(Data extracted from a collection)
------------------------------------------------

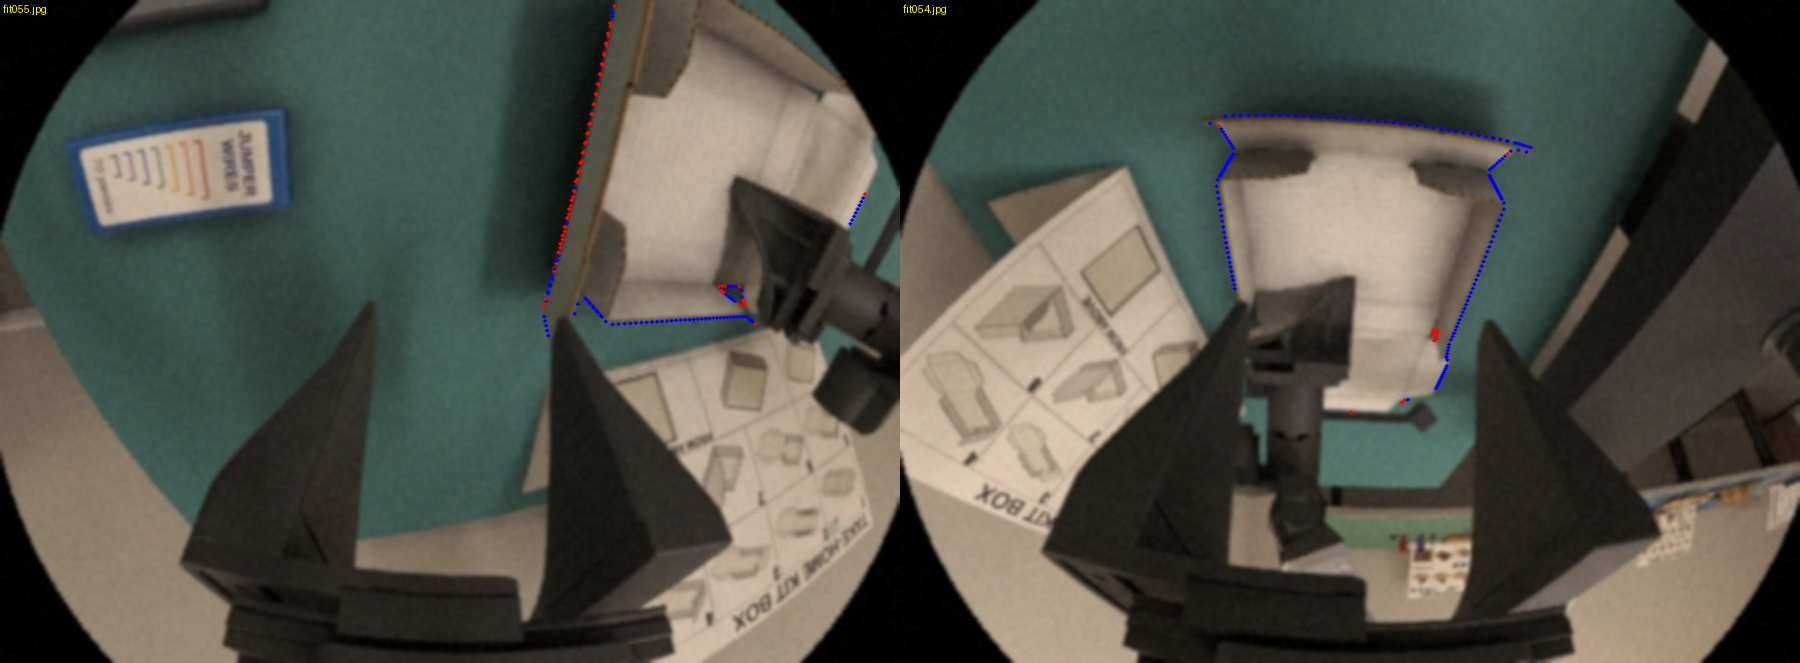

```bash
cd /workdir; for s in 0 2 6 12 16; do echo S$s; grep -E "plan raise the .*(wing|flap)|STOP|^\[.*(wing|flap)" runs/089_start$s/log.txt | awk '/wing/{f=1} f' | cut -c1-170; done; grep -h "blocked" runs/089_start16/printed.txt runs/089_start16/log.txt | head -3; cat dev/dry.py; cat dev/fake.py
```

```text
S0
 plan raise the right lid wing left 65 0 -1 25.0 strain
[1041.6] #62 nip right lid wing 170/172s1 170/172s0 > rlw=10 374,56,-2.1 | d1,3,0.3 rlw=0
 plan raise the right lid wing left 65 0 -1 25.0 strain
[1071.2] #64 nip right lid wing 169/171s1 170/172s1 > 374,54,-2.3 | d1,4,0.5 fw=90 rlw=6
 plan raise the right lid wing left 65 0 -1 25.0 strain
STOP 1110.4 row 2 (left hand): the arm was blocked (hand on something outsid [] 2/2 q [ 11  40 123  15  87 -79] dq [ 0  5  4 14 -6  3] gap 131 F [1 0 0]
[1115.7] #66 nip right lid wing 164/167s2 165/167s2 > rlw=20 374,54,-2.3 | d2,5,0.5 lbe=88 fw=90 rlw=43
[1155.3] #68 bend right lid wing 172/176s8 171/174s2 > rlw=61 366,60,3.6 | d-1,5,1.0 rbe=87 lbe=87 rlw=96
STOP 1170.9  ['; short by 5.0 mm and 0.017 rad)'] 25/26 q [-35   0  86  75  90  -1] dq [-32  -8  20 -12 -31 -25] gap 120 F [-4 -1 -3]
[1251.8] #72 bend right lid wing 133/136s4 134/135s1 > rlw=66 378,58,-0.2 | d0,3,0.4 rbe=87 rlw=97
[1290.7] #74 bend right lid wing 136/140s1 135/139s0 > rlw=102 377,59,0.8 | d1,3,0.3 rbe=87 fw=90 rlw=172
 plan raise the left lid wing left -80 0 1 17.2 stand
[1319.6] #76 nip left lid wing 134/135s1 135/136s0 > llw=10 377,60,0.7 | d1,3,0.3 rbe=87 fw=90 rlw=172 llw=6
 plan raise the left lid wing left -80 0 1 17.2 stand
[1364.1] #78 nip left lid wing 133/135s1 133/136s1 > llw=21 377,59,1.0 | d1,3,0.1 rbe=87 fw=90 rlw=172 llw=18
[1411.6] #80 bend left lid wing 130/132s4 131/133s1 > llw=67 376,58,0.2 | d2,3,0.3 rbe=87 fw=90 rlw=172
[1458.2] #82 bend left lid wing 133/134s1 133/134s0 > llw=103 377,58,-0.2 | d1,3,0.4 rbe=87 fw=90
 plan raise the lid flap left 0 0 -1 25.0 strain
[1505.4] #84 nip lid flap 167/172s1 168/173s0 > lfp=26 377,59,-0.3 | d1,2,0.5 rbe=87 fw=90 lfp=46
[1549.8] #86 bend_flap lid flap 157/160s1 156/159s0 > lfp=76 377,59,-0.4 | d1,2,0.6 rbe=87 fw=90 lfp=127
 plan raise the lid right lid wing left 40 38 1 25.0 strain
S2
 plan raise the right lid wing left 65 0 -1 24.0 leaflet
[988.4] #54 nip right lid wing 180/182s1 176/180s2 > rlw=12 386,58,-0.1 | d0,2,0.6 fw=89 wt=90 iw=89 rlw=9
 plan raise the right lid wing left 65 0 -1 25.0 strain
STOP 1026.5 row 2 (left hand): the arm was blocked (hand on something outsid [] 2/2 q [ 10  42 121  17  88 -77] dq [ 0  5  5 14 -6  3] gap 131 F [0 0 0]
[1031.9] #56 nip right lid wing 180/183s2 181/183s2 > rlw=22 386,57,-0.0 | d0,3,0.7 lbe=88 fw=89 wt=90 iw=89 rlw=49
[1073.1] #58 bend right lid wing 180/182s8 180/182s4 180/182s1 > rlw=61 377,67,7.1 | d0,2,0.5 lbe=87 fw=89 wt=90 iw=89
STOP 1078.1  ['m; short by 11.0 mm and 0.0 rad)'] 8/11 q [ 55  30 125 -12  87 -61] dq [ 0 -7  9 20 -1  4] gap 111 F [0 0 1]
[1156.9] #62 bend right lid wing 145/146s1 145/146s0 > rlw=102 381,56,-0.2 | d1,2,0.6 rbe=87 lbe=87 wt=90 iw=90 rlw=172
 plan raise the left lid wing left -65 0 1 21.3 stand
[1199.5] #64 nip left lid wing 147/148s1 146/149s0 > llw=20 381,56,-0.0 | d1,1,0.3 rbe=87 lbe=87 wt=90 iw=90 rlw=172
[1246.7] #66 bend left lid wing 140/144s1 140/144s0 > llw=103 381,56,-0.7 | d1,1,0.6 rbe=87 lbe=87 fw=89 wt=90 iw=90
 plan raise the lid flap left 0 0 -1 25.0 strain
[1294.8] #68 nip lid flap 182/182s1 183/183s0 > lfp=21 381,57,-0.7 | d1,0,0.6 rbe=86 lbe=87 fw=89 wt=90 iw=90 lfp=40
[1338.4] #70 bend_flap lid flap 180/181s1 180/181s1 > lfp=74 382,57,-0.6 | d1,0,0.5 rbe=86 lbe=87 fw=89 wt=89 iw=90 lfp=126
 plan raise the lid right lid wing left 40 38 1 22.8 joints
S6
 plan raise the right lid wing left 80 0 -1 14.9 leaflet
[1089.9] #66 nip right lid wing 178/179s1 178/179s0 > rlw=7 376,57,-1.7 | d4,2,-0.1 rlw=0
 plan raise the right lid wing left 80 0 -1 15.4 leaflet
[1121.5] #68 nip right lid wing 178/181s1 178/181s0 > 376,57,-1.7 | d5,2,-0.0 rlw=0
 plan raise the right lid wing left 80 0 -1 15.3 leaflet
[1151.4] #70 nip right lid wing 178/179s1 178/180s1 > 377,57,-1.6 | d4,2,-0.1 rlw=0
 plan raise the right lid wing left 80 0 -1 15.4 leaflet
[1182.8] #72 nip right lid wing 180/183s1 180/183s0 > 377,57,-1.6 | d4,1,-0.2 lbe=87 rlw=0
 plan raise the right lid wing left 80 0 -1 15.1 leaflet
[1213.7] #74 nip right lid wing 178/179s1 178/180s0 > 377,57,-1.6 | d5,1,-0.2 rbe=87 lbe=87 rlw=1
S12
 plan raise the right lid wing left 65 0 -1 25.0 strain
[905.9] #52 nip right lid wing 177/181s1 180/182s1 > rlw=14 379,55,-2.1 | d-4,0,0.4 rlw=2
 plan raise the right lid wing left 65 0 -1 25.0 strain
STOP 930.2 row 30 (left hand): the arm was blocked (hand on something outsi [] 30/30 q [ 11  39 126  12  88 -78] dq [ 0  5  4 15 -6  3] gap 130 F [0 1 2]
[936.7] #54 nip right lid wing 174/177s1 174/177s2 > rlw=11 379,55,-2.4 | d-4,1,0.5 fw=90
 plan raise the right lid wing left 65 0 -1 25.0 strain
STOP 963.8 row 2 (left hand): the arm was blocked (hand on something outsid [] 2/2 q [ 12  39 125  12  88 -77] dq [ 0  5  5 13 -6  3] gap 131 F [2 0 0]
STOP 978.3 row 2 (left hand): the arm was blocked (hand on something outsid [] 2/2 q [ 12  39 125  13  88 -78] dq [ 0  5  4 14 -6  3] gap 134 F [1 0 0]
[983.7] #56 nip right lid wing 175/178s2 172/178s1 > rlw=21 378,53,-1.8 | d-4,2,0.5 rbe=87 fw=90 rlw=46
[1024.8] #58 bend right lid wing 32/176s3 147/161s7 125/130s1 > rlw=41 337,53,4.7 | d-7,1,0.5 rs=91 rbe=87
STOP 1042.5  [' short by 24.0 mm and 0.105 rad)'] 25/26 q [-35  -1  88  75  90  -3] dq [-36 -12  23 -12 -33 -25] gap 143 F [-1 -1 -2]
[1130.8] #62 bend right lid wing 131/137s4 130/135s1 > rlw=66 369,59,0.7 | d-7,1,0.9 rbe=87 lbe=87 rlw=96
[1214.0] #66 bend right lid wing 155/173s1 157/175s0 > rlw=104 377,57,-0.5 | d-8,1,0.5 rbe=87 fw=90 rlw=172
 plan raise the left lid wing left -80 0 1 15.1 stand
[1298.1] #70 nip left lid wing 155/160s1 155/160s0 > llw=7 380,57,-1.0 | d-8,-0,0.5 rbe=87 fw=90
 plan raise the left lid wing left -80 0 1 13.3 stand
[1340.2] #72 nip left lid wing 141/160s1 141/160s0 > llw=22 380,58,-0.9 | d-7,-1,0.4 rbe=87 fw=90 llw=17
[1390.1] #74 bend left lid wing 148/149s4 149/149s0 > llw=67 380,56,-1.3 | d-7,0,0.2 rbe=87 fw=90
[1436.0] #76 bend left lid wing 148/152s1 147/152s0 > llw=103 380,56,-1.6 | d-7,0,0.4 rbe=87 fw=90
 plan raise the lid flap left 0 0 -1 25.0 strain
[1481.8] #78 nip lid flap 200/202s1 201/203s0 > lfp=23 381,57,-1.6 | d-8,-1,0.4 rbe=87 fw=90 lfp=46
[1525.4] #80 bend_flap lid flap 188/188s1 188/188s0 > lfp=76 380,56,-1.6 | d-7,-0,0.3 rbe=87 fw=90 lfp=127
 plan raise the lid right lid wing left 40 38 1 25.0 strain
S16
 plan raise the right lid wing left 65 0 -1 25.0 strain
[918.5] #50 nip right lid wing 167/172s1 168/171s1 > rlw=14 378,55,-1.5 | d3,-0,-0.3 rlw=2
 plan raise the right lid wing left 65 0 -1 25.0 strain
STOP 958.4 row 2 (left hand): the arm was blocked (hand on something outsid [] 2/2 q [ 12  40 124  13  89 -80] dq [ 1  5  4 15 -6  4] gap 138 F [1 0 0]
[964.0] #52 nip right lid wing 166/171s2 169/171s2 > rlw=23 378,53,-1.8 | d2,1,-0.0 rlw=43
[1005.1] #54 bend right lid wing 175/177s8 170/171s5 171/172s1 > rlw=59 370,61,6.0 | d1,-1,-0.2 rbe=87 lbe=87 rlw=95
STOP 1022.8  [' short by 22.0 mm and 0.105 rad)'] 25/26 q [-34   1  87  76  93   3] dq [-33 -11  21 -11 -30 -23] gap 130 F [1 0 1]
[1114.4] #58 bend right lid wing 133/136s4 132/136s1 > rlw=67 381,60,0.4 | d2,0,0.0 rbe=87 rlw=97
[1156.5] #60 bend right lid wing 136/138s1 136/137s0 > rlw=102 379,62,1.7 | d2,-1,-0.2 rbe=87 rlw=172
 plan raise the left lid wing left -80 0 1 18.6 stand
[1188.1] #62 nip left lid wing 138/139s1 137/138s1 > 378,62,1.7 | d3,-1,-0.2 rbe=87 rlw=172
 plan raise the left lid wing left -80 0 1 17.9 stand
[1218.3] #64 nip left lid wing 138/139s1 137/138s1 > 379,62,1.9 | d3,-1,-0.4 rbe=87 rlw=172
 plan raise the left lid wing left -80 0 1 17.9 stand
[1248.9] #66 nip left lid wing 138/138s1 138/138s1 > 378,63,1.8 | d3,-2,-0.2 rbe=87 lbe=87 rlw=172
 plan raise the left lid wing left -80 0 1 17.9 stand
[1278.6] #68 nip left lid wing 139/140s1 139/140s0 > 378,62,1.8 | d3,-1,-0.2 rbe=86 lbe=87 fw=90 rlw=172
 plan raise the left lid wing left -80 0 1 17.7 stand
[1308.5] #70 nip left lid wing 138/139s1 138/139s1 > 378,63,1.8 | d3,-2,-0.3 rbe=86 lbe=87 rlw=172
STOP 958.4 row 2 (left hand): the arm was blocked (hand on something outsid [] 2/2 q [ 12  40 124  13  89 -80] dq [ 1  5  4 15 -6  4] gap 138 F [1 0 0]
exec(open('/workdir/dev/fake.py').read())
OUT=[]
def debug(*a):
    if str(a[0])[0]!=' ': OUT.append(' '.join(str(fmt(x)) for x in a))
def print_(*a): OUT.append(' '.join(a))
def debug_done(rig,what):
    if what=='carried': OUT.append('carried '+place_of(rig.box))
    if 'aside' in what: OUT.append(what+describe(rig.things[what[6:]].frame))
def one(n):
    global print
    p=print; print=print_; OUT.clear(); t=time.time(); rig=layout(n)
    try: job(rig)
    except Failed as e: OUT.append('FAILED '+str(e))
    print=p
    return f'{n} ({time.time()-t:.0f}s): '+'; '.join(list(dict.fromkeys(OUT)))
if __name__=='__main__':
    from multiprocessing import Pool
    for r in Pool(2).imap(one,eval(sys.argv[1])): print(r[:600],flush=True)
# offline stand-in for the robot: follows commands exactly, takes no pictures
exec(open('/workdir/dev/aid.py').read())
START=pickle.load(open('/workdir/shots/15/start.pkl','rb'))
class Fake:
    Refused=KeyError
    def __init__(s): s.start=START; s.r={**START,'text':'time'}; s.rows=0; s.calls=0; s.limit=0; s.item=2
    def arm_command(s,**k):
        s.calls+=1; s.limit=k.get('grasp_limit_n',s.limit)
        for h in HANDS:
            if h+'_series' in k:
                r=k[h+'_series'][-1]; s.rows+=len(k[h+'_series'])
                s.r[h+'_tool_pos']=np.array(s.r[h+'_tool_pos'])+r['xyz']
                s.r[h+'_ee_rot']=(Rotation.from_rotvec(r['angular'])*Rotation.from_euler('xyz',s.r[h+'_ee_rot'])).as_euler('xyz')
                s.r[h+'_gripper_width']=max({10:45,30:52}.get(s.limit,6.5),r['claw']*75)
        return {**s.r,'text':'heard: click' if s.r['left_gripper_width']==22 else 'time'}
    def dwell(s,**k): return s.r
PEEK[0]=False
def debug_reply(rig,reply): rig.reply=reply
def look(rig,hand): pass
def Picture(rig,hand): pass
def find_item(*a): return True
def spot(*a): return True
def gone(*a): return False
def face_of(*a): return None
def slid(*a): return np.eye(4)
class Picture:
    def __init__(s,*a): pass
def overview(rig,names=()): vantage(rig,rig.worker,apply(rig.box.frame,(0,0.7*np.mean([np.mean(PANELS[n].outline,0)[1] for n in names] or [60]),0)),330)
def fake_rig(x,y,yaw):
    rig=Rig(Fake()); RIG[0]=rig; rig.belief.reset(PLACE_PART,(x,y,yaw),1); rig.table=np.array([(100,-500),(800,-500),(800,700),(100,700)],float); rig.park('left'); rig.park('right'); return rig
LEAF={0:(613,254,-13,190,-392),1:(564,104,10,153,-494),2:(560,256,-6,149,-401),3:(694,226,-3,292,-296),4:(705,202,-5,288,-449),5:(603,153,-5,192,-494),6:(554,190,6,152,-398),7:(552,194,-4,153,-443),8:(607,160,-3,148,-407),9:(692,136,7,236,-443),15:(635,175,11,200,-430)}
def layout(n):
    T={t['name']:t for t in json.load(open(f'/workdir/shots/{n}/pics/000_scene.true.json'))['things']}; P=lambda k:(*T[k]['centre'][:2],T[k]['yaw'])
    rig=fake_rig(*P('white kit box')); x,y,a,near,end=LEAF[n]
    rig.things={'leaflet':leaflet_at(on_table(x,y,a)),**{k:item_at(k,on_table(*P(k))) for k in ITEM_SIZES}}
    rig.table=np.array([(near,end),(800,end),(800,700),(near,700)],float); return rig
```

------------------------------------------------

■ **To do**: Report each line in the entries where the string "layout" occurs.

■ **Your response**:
    p=print; print=print_; OUT.clear(); t=time.time(); rig=layout(n)
def layout(n):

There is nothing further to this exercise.